Speaking of being a believer, this is the best way to conclude my remembrance of this beloved guy. Our deer camp sits fifteen minutes from Montague. Uncle Bob lived in Muskegon. He was a faithful Roman Catholic.

How many people, when on vacation—and at deer camp!—take the time to go to church, and at a place that’s not their congregation?

Uncle Bob did. He never missed a mass. Each Saturday afternoon at camp, wearing his cleanest plaid shirt and jeans he drove into Montague, to St. James Catholic, and did what the faithful do: he worshiped the Lord and received the benefits of Christ’s death and resurrection.

And it’s for this reason we, who mourn his death, enjoy the sure and certain hope that we are not saying goodbye, but see you later.

See you later, Bob Vogel. You were a splendid uncle and a great friend.

6 thoughts on “Remembering Uncle Bob Vogel

  1. That’s the kind of remembrance I always wish I could put on Ancestry for others to view later through the generations. I do have one about my Uncle Lou, one of my sponsors that was in charge of the building of the two planes that carried the last bombs of WWII. That generation will never be forgotten.

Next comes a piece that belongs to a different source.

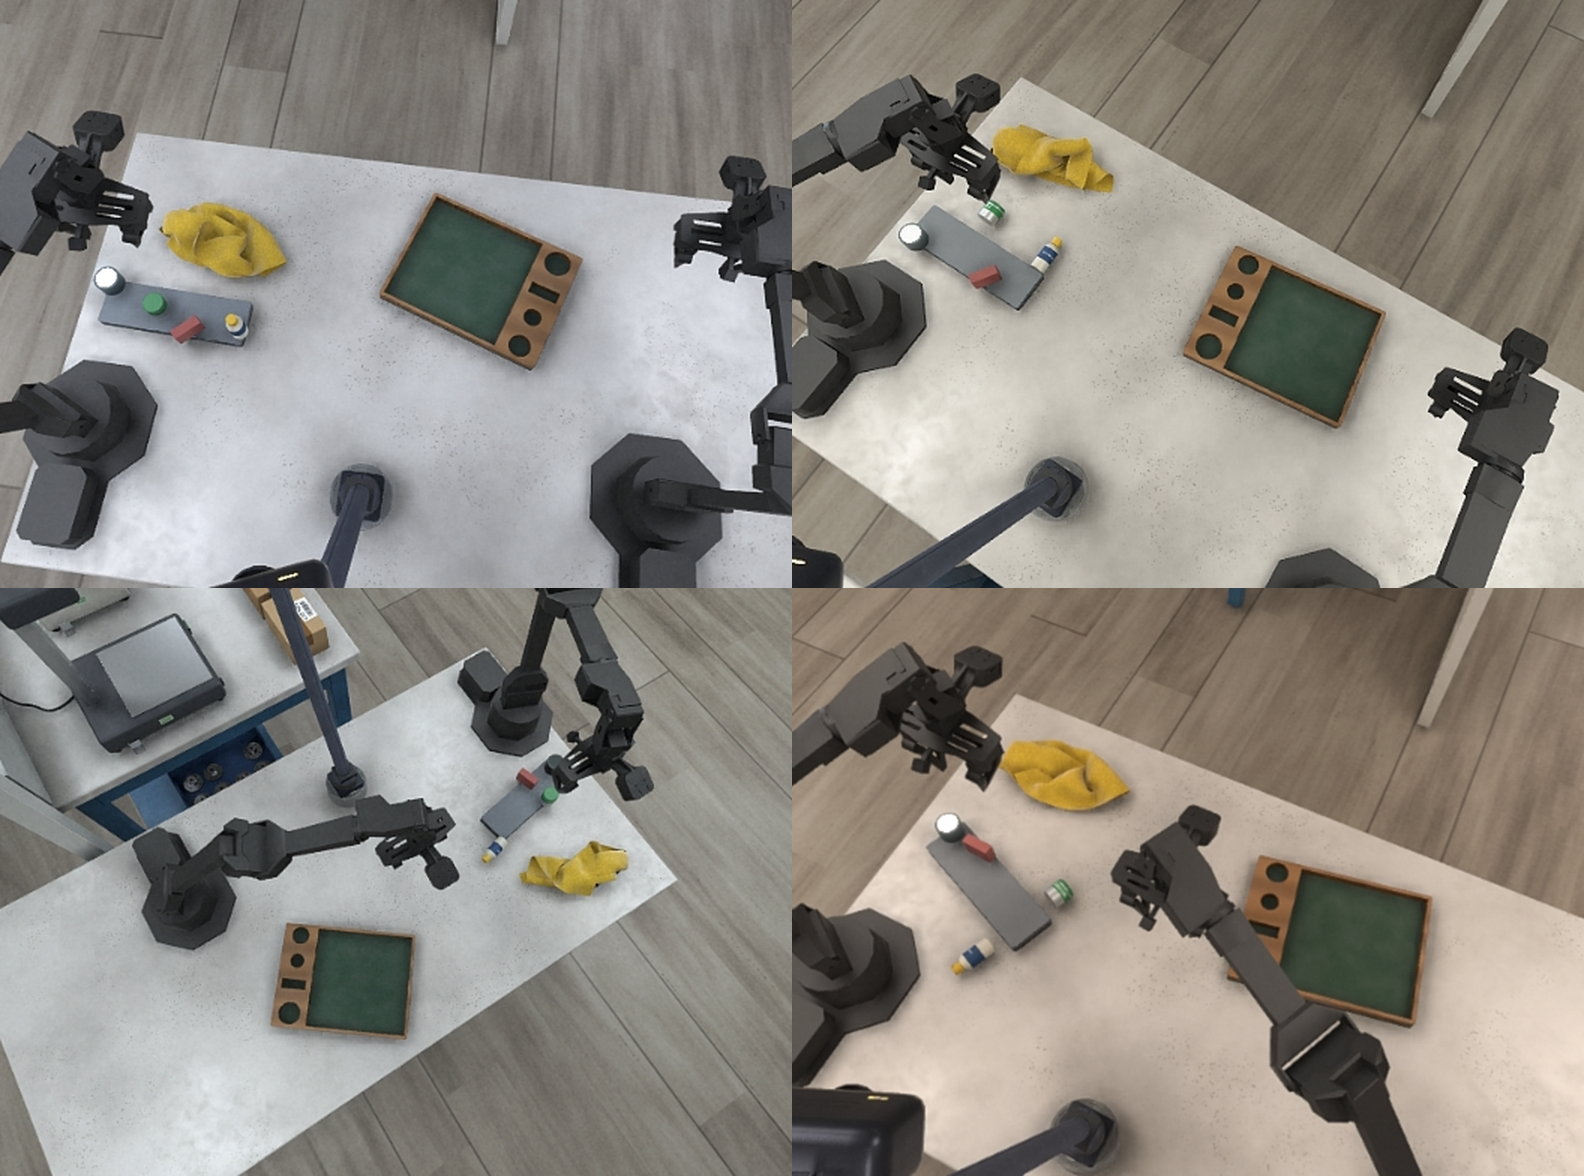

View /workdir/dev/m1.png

    1. Linda, I am in full agreement! In a similar vein, I encourage folks to write down their stories. My Dad did a few years before he died. It’s a short memoir, but it’s rich with history. A person doesn’t have to be a writer – they don’t even need to be good at grammar and punctuation. It’s the stories that need to be written for the generations to come.


  2. Dear Cousin Greg, Thank-you so much for taking the time to share share your memories. This is such a gift to my family. Love you. ❤️


    1. You know how I love writing, Rose – and all the more when it is about someone I love. Your dad was a blessing to me my entire life. It was a joy, and sad, and fun remembering all that I wrote. The Lord be with you all in these difficult days. I love you.